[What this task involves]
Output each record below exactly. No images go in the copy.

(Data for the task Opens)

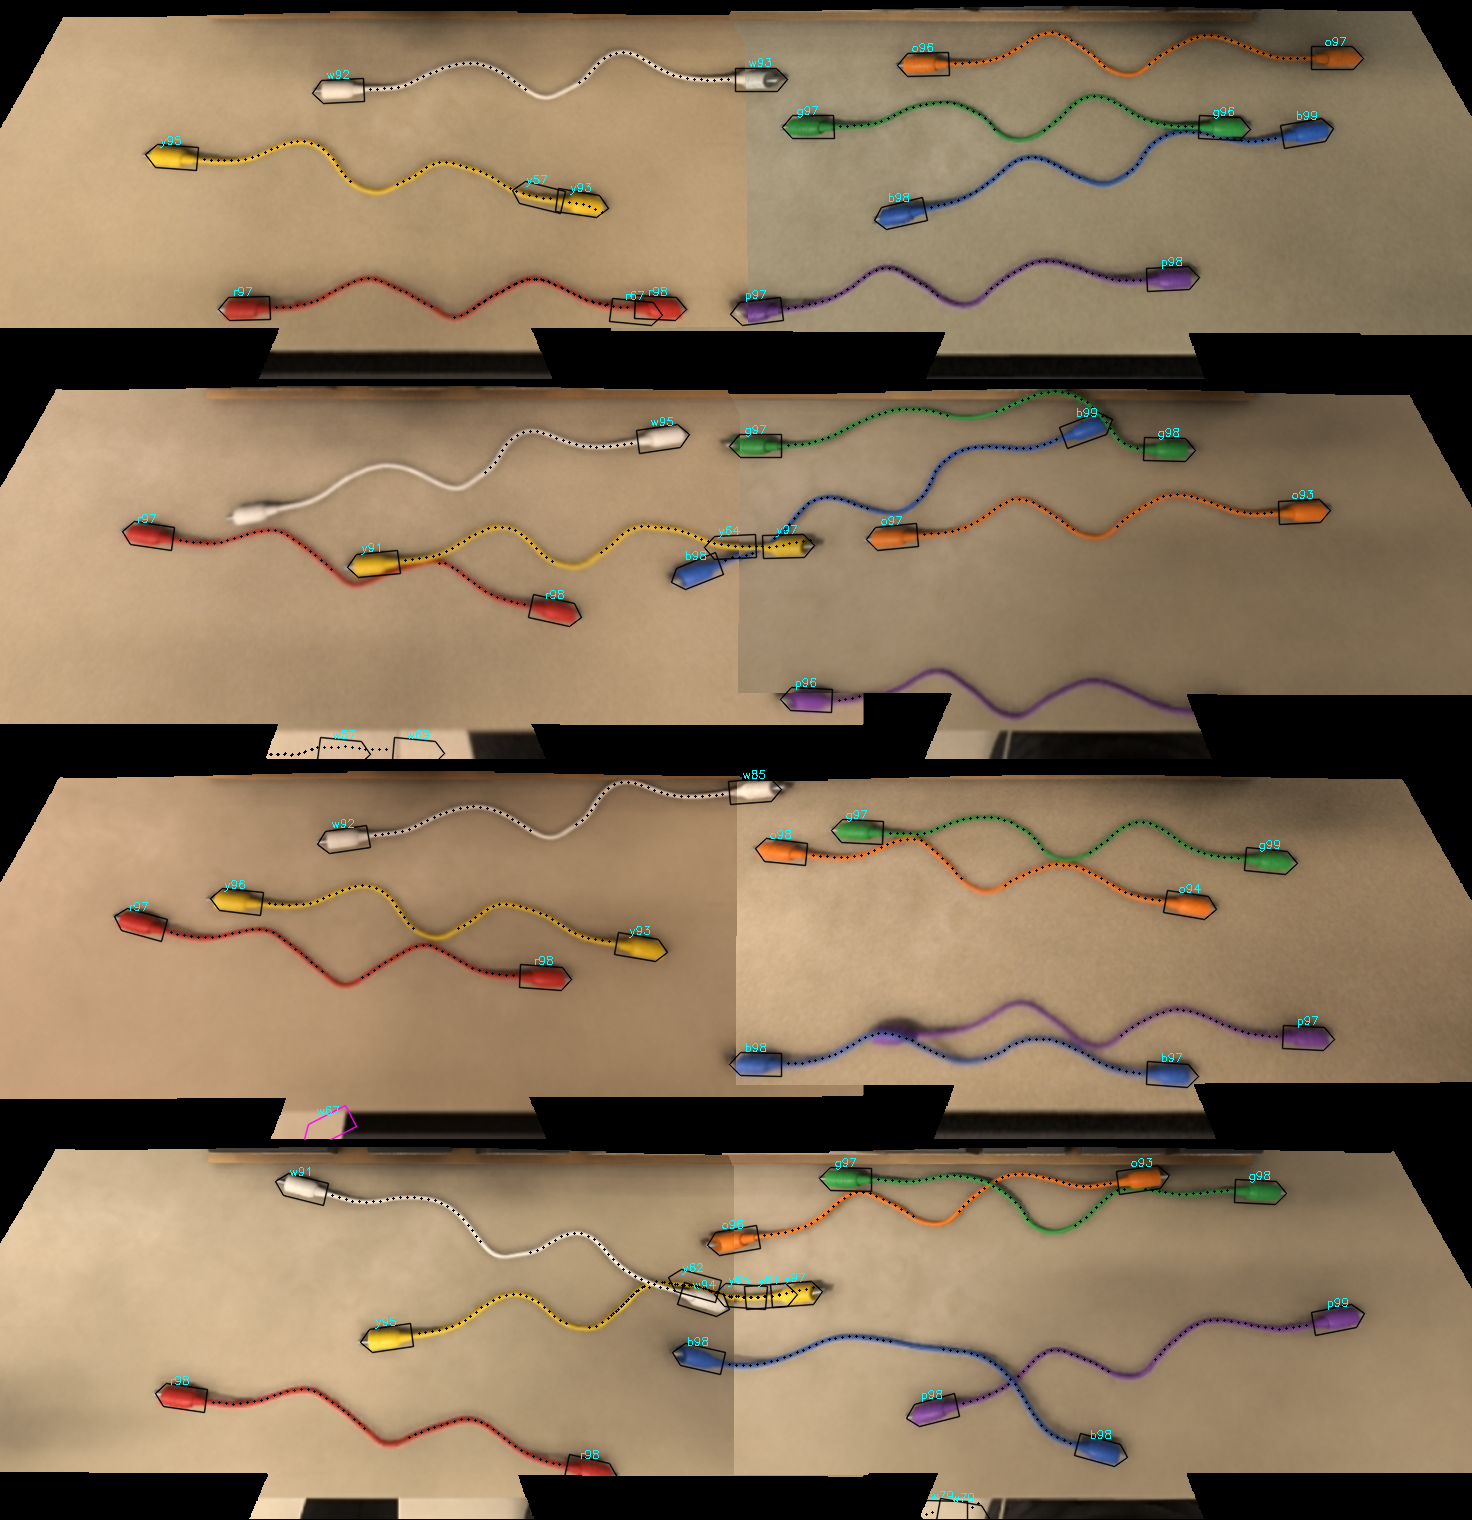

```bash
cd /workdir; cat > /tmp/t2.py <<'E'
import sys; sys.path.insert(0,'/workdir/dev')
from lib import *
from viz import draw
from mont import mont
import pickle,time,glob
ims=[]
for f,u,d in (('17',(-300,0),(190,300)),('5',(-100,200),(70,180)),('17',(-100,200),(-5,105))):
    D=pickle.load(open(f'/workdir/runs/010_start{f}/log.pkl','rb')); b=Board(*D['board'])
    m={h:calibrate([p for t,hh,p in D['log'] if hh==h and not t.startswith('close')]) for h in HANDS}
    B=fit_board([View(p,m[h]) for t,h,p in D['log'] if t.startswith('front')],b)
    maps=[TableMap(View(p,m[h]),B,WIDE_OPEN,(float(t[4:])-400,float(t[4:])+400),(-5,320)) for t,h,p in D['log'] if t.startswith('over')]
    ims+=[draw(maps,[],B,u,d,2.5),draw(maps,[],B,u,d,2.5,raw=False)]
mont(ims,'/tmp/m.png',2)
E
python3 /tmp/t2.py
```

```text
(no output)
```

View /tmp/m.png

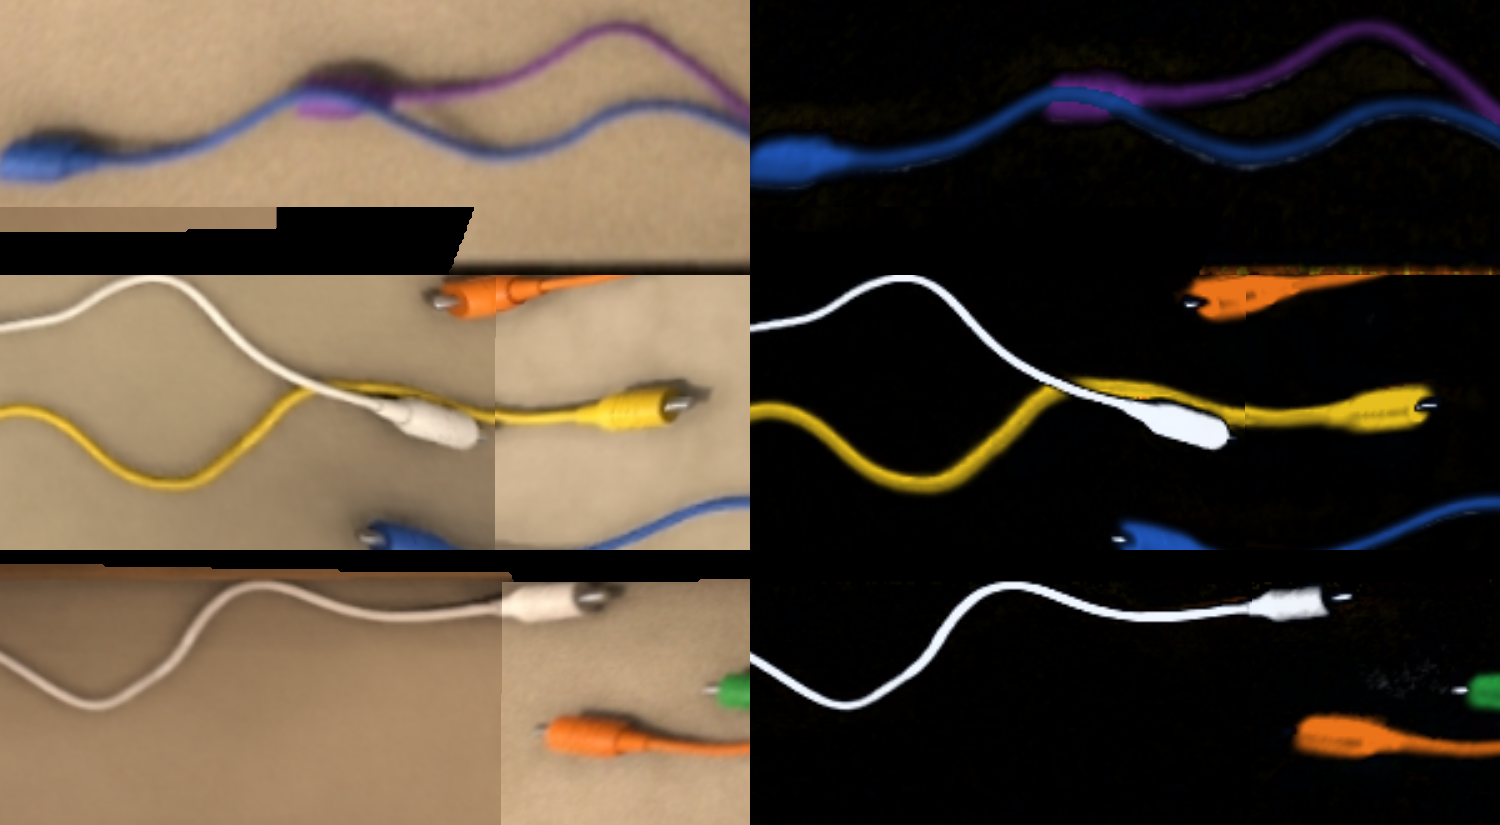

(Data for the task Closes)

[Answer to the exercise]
```bash
cd /workdir; cat > /tmp/t2.py <<'E'
import sys; sys.path.insert(0,'/workdir/dev')
from lib import *
from viz import draw
from mont import mont
import pickle,time,glob
ims=[]
for f,u,d in (('17',(-300,0),(190,300)),('5',(-100,200),(70,180)),('17',(-100,200),(-5,105))):
    D=pickle.load(open(f'/workdir/runs/010_start{f}/log.pkl','rb')); b=Board(*D['board'])
    m={h:calibrate([p for t,hh,p in D['log'] if hh==h and not t.startswith('close')]) for h in HANDS}
    B=fit_board([View(p,m[h]) for t,h,p in D['log'] if t.startswith('front')],b)
    maps=[TableMap(View(p,m[h]),B,WIDE_OPEN,(float(t[4:])-400,float(t[4:])+400),(-5,320)) for t,h,p in D['log'] if t.startswith('over')]
    ims+=[draw(maps,[],B,u,d,2.5),draw(maps,[],B,u,d,2.5,raw=False)]
mont(ims,'/tmp/m.png',2)
E
python3 /tmp/t2.py
```

```text
(no output)
```

View /tmp/m.png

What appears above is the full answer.